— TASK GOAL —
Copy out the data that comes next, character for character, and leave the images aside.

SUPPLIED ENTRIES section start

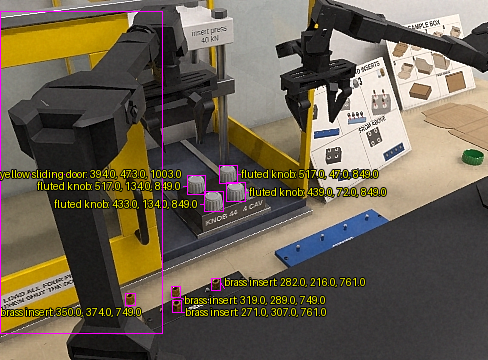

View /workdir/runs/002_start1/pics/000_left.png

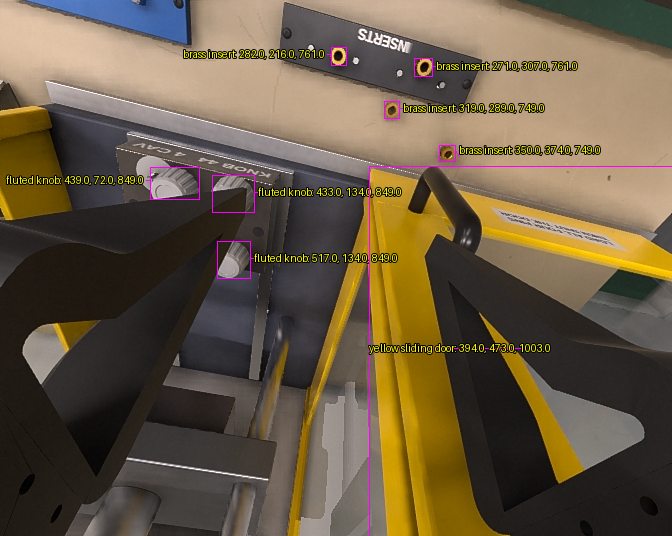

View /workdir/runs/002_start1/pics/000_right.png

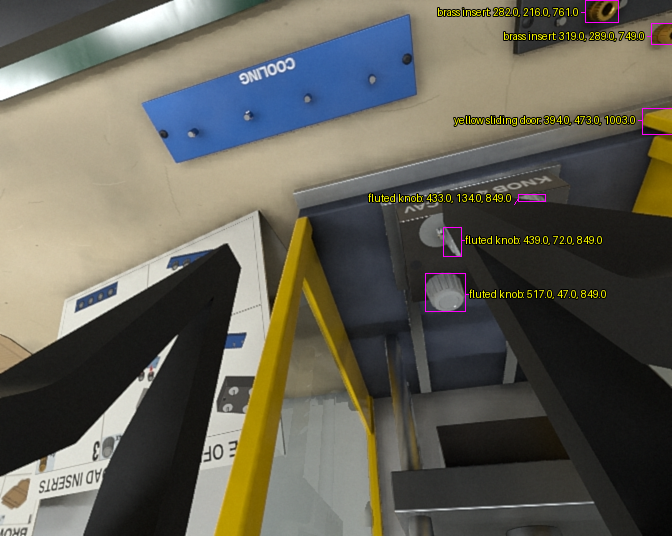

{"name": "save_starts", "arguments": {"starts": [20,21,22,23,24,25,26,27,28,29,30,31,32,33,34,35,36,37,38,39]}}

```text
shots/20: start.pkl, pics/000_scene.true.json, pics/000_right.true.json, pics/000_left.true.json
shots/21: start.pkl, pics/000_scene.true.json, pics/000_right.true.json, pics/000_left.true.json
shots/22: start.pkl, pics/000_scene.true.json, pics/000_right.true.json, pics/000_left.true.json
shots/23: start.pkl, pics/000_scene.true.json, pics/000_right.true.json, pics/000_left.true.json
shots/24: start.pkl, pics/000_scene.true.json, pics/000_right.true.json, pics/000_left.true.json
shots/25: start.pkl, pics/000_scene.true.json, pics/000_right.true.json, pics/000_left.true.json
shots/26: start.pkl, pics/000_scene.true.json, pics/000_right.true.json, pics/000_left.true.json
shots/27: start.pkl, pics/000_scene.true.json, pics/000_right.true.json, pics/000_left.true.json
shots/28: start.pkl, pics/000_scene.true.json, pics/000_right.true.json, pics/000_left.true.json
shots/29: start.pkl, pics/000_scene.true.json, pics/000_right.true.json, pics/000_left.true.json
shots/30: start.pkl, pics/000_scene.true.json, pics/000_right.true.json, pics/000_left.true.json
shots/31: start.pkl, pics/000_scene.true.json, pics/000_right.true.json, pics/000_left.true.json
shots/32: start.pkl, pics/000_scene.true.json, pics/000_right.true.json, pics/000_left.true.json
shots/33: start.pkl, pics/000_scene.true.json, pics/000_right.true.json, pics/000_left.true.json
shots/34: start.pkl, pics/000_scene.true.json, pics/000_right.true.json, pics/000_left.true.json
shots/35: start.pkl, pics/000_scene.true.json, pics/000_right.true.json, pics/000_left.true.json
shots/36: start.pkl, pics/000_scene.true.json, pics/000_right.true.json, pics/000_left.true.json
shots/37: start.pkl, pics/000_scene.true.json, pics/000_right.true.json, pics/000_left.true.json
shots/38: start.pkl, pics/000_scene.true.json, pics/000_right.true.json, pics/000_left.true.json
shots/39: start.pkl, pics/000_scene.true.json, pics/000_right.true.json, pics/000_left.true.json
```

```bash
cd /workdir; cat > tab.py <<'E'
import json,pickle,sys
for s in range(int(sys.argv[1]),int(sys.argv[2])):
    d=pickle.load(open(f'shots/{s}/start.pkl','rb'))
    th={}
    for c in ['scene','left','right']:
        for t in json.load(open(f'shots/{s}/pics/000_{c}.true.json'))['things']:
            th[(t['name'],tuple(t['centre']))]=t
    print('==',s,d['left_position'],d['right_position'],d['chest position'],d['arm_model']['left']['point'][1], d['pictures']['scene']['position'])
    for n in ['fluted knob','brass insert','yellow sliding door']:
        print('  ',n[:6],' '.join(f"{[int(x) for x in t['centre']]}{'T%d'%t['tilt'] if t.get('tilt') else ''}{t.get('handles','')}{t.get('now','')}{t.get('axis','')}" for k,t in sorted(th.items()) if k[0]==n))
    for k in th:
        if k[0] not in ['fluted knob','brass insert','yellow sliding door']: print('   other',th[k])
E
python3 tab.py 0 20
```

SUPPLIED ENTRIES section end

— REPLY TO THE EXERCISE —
View /workdir/runs/002_start1/pics/000_left.png


View /workdir/runs/002_start1/pics/000_right.png


{"name": "save_starts", "arguments": {"starts": [20,21,22,23,24,25,26,27,28,29,30,31,32,33,34,35,36,37,38,39]}}

```text
shots/20: start.pkl, pics/000_scene.true.json, pics/000_right.true.json, pics/000_left.true.json
shots/21: start.pkl, pics/000_scene.true.json, pics/000_right.true.json, pics/000_left.true.json
shots/22: start.pkl, pics/000_scene.true.json, pics/000_right.true.json, pics/000_left.true.json
shots/23: start.pkl, pics/000_scene.true.json, pics/000_right.true.json, pics/000_left.true.json
shots/24: start.pkl, pics/000_scene.true.json, pics/000_right.true.json, pics/000_left.true.json
shots/25: start.pkl, pics/000_scene.true.json, pics/000_right.true.json, pics/000_left.true.json
shots/26: start.pkl, pics/000_scene.true.json, pics/000_right.true.json, pics/000_left.true.json
shots/27: start.pkl, pics/000_scene.true.json, pics/000_right.true.json, pics/000_left.true.json
shots/28: start.pkl, pics/000_scene.true.json, pics/000_right.true.json, pics/000_left.true.json
shots/29: start.pkl, pics/000_scene.true.json, pics/000_right.true.json, pics/000_left.true.json
shots/30: start.pkl, pics/000_scene.true.json, pics/000_right.true.json, pics/000_left.true.json
shots/31: start.pkl, pics/000_scene.true.json, pics/000_right.true.json, pics/000_left.true.json
shots/32: start.pkl, pics/000_scene.true.json, pics/000_right.true.json, pics/000_left.true.json
shots/33: start.pkl, pics/000_scene.true.json, pics/000_right.true.json, pics/000_left.true.json
shots/34: start.pkl, pics/000_scene.true.json, pics/000_right.true.json, pics/000_left.true.json
shots/35: start.pkl, pics/000_scene.true.json, pics/000_right.true.json, pics/000_left.true.json
shots/36: start.pkl, pics/000_scene.true.json, pics/000_right.true.json, pics/000_left.true.json
shots/37: start.pkl, pics/000_scene.true.json, pics/000_right.true.json, pics/000_left.true.json
shots/38: start.pkl, pics/000_scene.true.json, pics/000_right.true.json, pics/000_left.true.json
shots/39: start.pkl, pics/000_scene.true.json, pics/000_right.true.json, pics/000_left.true.json
```

```bash
cd /workdir; cat > tab.py <<'E'
import json,pickle,sys
for s in range(int(sys.argv[1]),int(sys.argv[2])):
    d=pickle.load(open(f'shots/{s}/start.pkl','rb'))
    th={}
    for c in ['scene','left','right']:
        for t in json.load(open(f'shots/{s}/pics/000_{c}.true.json'))['things']:
            th[(t['name'],tuple(t['centre']))]=t
    print('==',s,d['left_position'],d['right_position'],d['chest position'],d['arm_model']['left']['point'][1], d['pictures']['scene']['position'])
    for n in ['fluted knob','brass insert','yellow sliding door']:
        print('  ',n[:6],' '.join(f"{[int(x) for x in t['centre']]}{'T%d'%t['tilt'] if t.get('tilt') else ''}{t.get('handles','')}{t.get('now','')}{t.get('axis','')}" for k,t in sorted(th.items()) if k[0]==n))
    for k in th:
        if k[0] not in ['fluted knob','brass insert','yellow sliding door']: print('   other',th[k])
E
python3 tab.py 0 20
```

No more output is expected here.